Le président ougandais Museveni réélu sur fond de répression

Human Rights Watch

Click to expand Image Le président ougandais Yowerei Museveni s'exprimait lors d'une conférence de presse à Entebbe, en Ouganda, le 26 juillet 2022. Il a été réélu le 15 janvier pour un septième mandat, lors d’une élection tenue dans un contexte de forte répression. © 2022 Hajarah Nalwadda/AP Photo

La Commission électorale ougandaise a déclaré le président Yoweri Museveni vainqueur de l’élection du 15 janvier, lui assurant un septième mandat avec 71 % des voix. 

Les semaines qui ont précédé l’élection ont été marquées par des violations des droits humains. Les forces de sécurité auraient frappé et arrêté des centaines de personnes lors de rassemblements de l'opposition, tiré sans discernement des gaz lacrymogènes sur des manifestants, et violemment frappé des journalistes qui tentaient de couvrir le scrutin. 

Le 28 novembre 2025, des agents de sécurité auraient abattu Mesach Okello, un partisan de l'opposition, à Iganga, dans l'est de l'Ouganda. La police a affirmé avoir réagi à des « jets de pierres » et à des « actes de vandalisme ». Le 8 décembre, le candidat à la présidence Robert Kyagulanyi, également connu sous le nom de Bobi Wine, a déclaré que des soldats l'avaient frappé, lui et ses partisans, à coups de bâton lors d'un rassemblement dans la ville de Gulu, dans le nord du pays.

Dans les semaines qui ont précédé l’élection, le gouvernement a de nouveau intensifié la répression.

Le 30 décembre, Sarah Bireete, une éminente militante des droits humains, a été arrêtée et, le 12 janvier, le gouvernement a ordonné à au moins dix organisations non gouvernementales de cesser leurs activités pour une durée indéterminée, sur la base de motifs vagues et infondés. Le nombre exact de groupes suspendus n'est pas connu. 

Le gouvernement a également ordonné une coupure généralisée d'Internet deux jours avant l’élection, limitant ainsi considérablement l'accès des Ougandais aux informations essentielles sur le scrutin. Cinq jours plus tard, bien que l'accès à Internet ait été partiellement rétabli par le gouvernement, l'accès aux applications de messagerie et aux réseaux sociaux, tels que WhatsApp et X, était toujours restreint.

Suite a l’annonce des résultats électoraux, Robert Kyagulanyi (Bobi Wine) a indiqué sur X que des agents de sécurité avaient encerclé son domicile dans la banlieue de Kampala, coupé l'électricité et les caméras de vidéosurveillance, et bloqué l'accès à la propriété. Malgré ces restrictions, Kyagulanyi a réussi à s'échapper et se trouve actuellement dans un lieu tenu secret. Ses collègues n'ont pas eu cette chance. Son parti, la Plateforme de l'unité nationale (National Unity Platform, NUP), a signalé que deux responsables régionales du NUP avaient été enlevées par les forces de sécurité, et étaient toujours portées disparues.

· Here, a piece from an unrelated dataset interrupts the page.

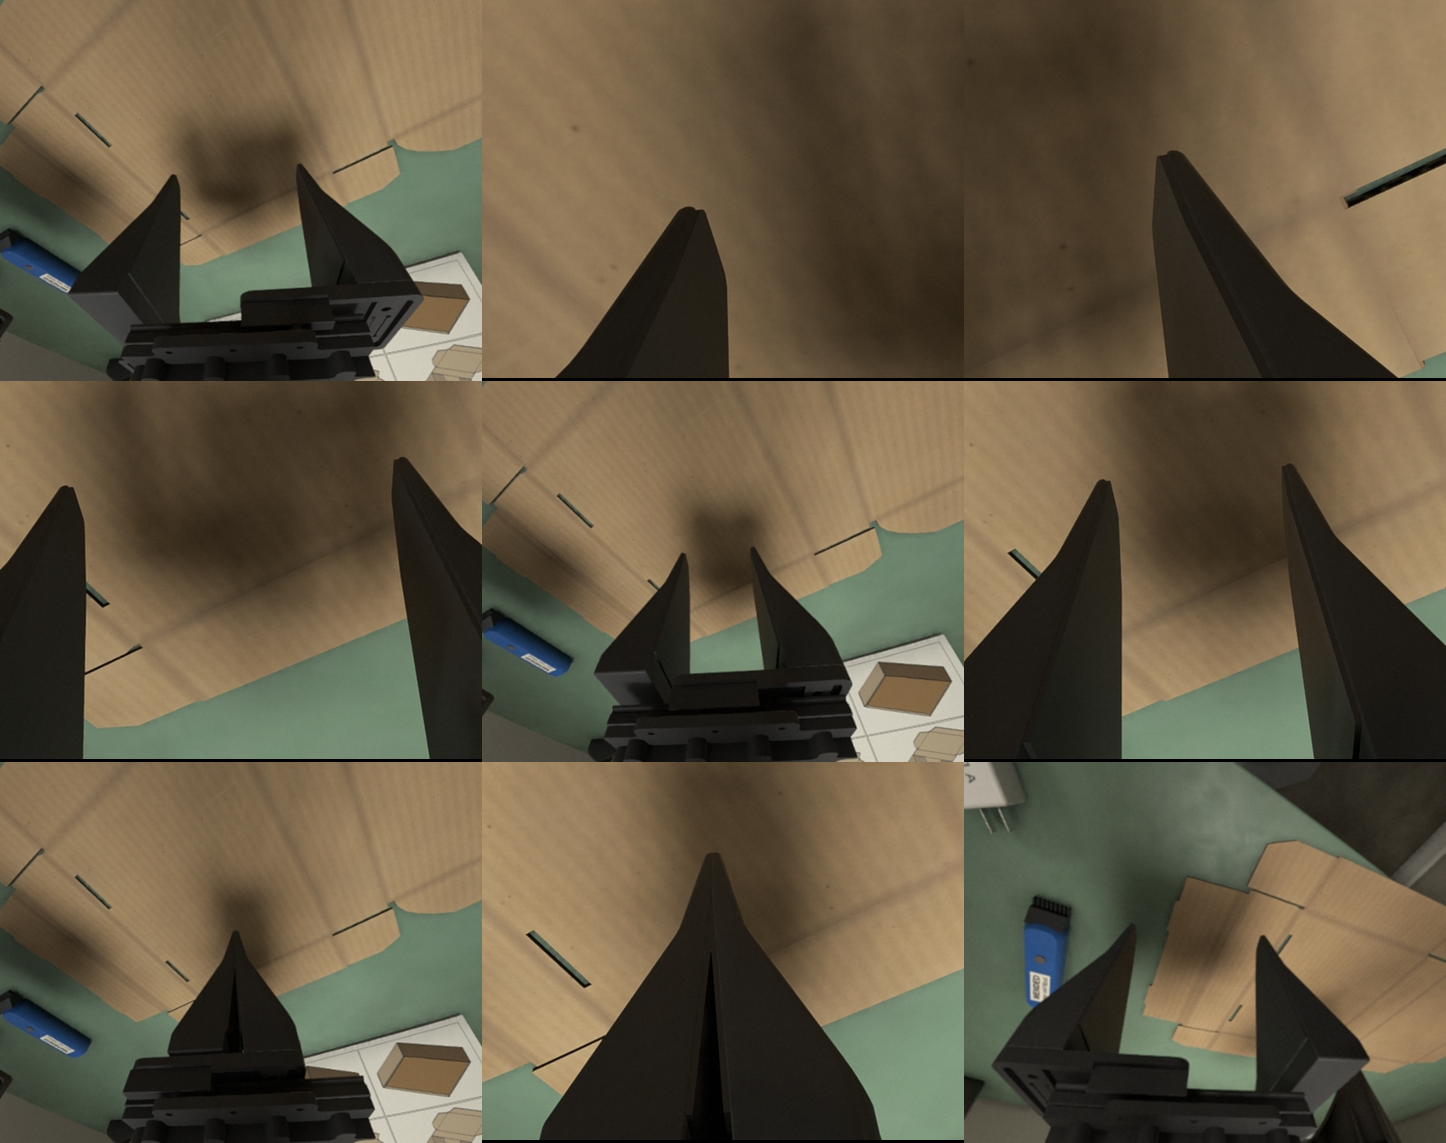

L'Ouganda est tenu de promouvoir et de protéger les droits de toutes les personnes à la liberté d'expression et de réunion pacifique, ainsi que leur accès à l'information, quelle que soit leur affiliation politique. La communauté internationale devrait faire pression sur le gouvernement de Yoweri Museveni pour qu'il mette fin aux violations des droits humains, et que les abus liés à l’élection fassent rapidement l'objet d'une enquête et que les responsables soient traduits en justice.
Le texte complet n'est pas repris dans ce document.